Locally-caught fish: I know – big surprise, eh? But given the insanely high level of groundwater contamination from industrial pollutants, you’re better off not to eat it at all – everything from heavy metals, PCBs, and pesticides, to E. coli and parasites from raw sewage, it’s all in there and it’s nothing you want to feed to your unborn baby. If you really can’t live without your finny fodder, either buy the equivalent breed from the fish counter at your favorite grocery store or contact your local health department or Environmental Protection Agency or Ministry of Natural Resources to determine which fish are safe to eat in your area.
Meat
Pâté: Just like smoked fish, meat pastes that need to be refrigerated may contain listeria. If they’re canned or otherwise shelf-safe, you’re okay to dig in with the Melba toast.
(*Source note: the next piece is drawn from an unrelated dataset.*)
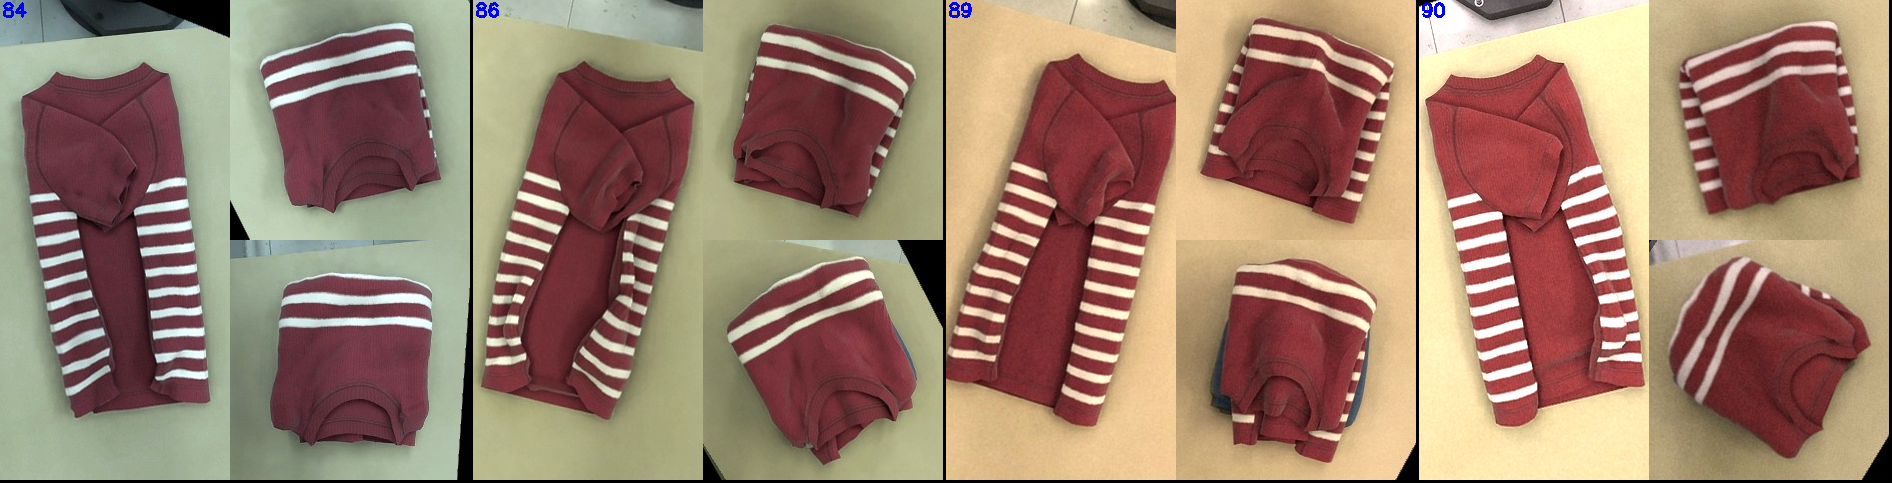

Liver: Vitamin A is a fat-soluble vitamin that, like others, must not be mega dosed. Water soluble vitamins, such as B and C are okay – if you overdose, you pee away the excess. Fat-soluble vitamins, however, build up in your system and can affect your baby. Consuming more than 10,000 IU of vitamin A, especially during the first seven weeks, can cause serious birth defects of the head, heart, brain, and spinal cord. Liver is insanely high in vitamin A: one serving of liver (three ounces, the size of a deck of cards!) has 27,185 IU of Vitamin A while a serving of cooked chicken liver has 12,325 IU. A woman who thinks she’s going good things for her baby by eating liver daily, especially when it’s added to the vitA in her prenatal vitamins, can be causing the very thing she’s trying to avoid.
Vegetables
Quit air-punching: you actually do have to eat them. You must wash them, however, as vegetables – especially ground veggies like carrots and potatoes – could’ve been grown in dirt contaminated with Toxoplamosis. Toxoplasmosis is another baddie that presents as a mild-to-middlin’ ailment but has devastating consequences on your baby or on the pregnancy as a whole. Just scrub them, okay?
On the to-be-avoided list: raw sprouts, especially alfalfa sprouts, raw clover, radish, and mung beans should be avoided as they can harbor salmonella or E. coli.
Your pregnancy should be a time of joy and hope, as well as morning sickness and crazy cravings – but it also needs to be a time of vigilance for the foods to avoid while pregnant. You’re cooking up a baby now – make sure you use only the finest ingredients!